After voters backed a redraw of California’s congressional maps, Republican U.S. Rep. Darrell Issa faces what could be the most competitive race in his more than two decades in Congress — if he stays in San Diego County.

With a real challenge from Democrats on his hands, Issa has considered leaving to run for a congressional seat in Texas, where Republican redistricting has created newly competitive seats ahead of next year’s midterm elections.

“I have to go where I can be of the most use,” he told a Dallas-area radio show on Wednesday. He added that he was meeting with President Donald Trump later in the day.

“The decision to come to Texas is going to be a combination of the president’s leadership and a willingness to take two chances,” he said. “Right now we are a united party under a great president, and we’re going to do everything we can to keep it that way after the midterms.”

It wasn’t immediately clear Wednesday night what came of that meeting. Neither Issa nor his staff responded to requests for comment.

But the leader of the Republican party’s congressional campaign arm expressed skepticism about such a possible move.

“I’ve encouraged Darrell to run in his current district,” Rep.
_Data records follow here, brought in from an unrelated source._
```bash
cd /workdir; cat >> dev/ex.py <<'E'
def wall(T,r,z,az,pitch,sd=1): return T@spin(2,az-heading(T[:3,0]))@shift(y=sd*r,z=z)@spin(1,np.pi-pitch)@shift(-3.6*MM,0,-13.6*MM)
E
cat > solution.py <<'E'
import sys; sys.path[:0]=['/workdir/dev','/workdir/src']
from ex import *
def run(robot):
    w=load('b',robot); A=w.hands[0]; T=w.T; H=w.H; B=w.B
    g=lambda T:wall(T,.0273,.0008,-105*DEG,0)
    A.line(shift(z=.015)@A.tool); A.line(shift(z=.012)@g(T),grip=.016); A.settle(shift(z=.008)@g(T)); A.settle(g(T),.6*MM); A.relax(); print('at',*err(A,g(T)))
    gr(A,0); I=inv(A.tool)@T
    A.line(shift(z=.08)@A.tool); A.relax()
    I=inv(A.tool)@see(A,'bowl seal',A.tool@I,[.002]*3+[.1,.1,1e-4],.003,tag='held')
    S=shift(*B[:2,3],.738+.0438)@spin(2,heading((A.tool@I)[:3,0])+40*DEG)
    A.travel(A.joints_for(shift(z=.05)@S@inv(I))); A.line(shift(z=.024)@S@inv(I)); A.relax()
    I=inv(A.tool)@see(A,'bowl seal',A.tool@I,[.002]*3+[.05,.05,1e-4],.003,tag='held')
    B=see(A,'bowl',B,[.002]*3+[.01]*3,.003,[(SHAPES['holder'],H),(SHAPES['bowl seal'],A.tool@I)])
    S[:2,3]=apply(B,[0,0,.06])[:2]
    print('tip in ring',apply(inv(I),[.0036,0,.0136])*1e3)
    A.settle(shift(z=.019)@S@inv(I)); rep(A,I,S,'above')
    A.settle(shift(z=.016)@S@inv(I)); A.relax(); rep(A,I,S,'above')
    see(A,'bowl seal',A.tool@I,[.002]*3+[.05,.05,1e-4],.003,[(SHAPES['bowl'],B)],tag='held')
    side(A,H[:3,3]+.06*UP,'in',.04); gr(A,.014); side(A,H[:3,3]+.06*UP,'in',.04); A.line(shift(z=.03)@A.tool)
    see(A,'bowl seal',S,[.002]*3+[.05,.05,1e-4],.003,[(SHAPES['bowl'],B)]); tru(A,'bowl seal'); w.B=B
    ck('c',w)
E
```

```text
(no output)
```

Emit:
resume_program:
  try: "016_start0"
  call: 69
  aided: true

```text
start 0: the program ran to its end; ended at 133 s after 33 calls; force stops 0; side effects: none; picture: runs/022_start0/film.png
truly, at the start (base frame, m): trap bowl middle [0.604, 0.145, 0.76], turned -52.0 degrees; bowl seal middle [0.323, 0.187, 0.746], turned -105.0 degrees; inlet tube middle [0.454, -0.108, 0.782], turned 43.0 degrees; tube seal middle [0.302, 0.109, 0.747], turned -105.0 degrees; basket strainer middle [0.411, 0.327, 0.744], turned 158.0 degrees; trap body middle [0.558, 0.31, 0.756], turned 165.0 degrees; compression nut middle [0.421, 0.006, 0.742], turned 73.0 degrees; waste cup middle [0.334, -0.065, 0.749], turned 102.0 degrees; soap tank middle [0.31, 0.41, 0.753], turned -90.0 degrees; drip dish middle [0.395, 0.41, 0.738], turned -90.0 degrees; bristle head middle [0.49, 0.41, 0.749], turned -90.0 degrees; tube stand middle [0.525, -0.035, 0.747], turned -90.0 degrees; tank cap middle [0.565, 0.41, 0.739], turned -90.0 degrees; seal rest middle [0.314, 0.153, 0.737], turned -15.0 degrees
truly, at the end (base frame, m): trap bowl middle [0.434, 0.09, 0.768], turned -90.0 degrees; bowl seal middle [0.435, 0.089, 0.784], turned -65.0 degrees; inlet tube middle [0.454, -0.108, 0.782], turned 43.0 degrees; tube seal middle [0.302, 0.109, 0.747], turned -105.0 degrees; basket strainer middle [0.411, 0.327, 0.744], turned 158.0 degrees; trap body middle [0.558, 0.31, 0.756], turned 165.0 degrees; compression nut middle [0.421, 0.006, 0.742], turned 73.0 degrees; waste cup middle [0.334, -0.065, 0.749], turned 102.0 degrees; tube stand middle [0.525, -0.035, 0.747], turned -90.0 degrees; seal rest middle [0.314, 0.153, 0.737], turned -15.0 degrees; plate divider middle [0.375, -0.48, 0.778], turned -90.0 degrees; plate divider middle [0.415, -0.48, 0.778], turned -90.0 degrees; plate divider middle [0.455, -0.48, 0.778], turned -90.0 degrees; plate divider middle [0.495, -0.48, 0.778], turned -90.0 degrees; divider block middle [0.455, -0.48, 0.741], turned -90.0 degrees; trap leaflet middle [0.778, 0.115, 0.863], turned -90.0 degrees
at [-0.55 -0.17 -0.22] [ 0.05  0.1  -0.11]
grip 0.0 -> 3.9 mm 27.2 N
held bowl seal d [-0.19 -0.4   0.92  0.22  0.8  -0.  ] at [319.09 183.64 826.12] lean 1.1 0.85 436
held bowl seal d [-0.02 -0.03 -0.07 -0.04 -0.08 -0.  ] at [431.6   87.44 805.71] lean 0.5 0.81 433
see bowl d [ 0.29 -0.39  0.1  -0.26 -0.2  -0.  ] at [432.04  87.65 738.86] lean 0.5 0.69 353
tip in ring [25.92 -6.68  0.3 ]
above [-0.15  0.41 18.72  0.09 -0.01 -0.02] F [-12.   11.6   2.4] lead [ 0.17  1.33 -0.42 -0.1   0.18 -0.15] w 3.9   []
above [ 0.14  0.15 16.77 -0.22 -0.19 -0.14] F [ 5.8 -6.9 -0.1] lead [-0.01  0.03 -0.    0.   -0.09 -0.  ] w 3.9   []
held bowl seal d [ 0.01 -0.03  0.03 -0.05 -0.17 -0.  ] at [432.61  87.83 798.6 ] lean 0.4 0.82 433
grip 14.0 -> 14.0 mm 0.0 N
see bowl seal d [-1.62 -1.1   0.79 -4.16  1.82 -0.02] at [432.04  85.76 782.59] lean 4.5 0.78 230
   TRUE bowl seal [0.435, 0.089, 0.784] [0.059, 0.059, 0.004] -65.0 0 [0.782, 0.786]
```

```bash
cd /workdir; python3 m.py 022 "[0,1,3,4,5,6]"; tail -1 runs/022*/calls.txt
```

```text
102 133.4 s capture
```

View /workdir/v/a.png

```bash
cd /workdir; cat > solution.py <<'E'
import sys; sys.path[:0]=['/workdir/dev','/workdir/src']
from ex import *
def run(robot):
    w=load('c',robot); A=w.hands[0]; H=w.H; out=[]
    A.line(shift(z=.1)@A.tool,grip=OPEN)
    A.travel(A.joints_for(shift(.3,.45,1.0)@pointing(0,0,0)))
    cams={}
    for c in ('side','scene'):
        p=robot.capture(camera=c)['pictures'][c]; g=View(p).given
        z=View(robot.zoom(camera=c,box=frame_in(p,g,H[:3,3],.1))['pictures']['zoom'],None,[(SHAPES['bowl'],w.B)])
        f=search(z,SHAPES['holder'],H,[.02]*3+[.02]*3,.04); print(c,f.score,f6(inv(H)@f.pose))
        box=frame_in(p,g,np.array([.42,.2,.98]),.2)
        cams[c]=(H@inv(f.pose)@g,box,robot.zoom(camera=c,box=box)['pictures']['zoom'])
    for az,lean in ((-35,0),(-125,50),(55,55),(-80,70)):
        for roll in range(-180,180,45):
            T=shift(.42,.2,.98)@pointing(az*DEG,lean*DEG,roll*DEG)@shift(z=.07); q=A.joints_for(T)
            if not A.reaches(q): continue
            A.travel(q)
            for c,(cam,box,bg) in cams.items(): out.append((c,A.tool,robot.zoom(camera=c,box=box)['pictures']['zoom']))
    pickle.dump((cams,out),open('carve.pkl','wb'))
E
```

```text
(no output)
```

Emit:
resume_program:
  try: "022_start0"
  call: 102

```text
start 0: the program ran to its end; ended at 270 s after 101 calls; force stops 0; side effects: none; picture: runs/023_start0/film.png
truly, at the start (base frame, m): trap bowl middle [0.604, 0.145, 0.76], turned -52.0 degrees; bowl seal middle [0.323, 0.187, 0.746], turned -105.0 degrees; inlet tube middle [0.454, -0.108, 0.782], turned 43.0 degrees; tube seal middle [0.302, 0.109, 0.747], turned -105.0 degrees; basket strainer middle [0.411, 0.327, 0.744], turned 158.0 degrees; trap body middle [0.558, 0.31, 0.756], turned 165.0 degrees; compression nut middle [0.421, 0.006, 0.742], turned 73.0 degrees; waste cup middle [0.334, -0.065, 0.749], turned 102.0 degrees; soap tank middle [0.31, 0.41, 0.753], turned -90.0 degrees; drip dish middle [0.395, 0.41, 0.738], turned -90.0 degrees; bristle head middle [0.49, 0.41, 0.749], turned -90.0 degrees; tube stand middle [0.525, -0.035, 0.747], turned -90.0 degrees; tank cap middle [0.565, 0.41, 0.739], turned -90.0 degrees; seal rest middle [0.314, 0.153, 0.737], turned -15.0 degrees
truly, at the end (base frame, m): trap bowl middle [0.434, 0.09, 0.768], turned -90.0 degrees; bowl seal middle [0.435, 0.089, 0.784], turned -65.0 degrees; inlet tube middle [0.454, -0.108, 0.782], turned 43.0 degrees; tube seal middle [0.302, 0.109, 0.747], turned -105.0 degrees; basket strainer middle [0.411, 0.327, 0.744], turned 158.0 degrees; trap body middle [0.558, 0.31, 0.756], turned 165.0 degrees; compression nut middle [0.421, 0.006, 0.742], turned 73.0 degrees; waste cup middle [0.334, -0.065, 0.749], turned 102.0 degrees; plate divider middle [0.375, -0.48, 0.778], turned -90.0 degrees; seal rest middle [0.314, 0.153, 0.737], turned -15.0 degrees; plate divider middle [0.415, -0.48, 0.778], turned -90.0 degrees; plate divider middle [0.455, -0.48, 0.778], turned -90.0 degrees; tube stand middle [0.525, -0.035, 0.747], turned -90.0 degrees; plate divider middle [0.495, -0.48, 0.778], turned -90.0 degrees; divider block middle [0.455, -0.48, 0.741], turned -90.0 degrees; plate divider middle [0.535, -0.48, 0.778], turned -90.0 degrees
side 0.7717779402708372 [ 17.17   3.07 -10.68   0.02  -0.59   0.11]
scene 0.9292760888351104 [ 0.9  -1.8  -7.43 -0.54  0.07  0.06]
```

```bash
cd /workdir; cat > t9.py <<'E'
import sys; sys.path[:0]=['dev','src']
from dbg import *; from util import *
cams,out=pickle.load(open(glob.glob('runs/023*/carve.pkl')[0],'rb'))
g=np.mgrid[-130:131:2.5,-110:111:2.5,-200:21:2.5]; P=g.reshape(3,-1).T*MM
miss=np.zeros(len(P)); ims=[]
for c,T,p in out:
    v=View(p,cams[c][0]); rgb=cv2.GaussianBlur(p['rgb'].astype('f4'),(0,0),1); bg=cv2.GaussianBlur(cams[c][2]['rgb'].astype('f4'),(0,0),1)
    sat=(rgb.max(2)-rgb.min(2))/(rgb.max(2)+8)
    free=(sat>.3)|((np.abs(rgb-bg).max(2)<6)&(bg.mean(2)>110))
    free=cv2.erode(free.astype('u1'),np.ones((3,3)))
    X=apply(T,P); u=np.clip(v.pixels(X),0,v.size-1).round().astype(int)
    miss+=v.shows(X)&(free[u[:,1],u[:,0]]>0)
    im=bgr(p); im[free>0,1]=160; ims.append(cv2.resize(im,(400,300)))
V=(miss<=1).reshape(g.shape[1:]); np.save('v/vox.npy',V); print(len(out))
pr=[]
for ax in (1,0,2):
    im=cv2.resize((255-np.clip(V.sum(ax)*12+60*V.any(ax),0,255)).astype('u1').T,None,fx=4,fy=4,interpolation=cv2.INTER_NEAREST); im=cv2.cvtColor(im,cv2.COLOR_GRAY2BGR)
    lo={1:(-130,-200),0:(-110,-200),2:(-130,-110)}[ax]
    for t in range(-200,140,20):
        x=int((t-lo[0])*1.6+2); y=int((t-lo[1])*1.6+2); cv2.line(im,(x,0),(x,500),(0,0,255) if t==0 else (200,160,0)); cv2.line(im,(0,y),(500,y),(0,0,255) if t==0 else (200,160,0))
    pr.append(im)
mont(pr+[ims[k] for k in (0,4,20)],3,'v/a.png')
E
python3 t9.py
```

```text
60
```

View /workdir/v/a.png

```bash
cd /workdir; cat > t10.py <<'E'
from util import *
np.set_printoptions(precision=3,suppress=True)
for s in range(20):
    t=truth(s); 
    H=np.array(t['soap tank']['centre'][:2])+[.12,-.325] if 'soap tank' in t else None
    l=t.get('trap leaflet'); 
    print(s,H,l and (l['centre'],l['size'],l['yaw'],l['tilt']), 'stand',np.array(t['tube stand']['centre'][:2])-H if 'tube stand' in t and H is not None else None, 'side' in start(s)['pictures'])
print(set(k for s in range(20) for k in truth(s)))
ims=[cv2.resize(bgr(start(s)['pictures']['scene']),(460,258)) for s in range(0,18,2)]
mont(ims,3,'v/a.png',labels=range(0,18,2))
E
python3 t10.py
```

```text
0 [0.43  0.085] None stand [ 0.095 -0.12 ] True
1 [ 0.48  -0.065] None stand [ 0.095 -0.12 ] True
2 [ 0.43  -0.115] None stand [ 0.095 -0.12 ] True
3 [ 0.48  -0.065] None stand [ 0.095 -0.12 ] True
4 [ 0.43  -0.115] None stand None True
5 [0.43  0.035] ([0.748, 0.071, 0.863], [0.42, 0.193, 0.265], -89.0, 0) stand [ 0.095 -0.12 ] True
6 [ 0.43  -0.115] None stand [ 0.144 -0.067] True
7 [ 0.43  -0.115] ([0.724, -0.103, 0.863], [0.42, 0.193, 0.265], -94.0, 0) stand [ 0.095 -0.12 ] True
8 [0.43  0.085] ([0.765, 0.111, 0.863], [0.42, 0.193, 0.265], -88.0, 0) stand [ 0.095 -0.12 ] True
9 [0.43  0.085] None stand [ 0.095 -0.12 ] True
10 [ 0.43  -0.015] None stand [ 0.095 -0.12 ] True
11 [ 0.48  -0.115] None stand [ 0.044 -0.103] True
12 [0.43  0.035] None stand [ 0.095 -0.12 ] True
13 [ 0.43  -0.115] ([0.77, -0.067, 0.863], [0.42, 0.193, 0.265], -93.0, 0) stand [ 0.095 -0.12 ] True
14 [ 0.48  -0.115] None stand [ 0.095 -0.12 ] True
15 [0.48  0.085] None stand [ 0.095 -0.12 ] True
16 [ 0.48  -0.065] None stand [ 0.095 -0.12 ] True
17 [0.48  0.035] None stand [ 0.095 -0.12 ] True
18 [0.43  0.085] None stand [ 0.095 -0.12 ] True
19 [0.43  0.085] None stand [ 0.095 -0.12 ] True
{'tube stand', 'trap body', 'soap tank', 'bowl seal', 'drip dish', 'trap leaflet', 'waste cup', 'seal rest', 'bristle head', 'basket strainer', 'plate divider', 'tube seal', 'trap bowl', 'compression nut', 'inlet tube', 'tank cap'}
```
Richard Hudson, the chair of the National Republican Congressional Committee, told The Associated Press.

The congressman’s consideration of a Texas run was first reported by Punchbowl News.

Monday is Texas’ deadline for candidates to file to run.

Meanwhile, Texas’ redraw of its congressional maps — the first in an ongoing gerrymandering arms race around the country — is under review by the U.S. Supreme Court. The court is expected to rule on Texas’ new maps soon.

Since he was first elected to Congress in 2000, Issa has represented San Diego County’s more conservative bastions, interrupted by a two-year period after he opted not to run for re-election in 2018’s “blue wave.”

Last month, California voters overwhelmingly voted to enact Proposition 50, Democrats’ redistricting effort to flip up to five congressional seats in their favor. The 48th Congressional District was one of their chief targets.

Issa’s current district spans most of East San Diego County. The redrawn seat will lose many rural areas and pick up less conservative areas including San Marcos, Vista and the Democratic stronghold of Palm Springs in Riverside County — changes that give Democrats a 4-point registration advantage.

On election night, Issa made a defiant statement where he vowed he was “not quitting on California.”

“I’m not going anywhere,” he said.

But he introduced himself to voters nearly 1,400 miles away on Wednesday, telling north Texas radio listeners that he considers his current district the “east Texas of California,” noting its many rodeos and conservative culture.

He said a Republican colleague had urged him to consider running in Texas’ 32nd Congressional District, which now covers the northeastern Dallas suburbs and is represented by Julie Johnson, a Democrat.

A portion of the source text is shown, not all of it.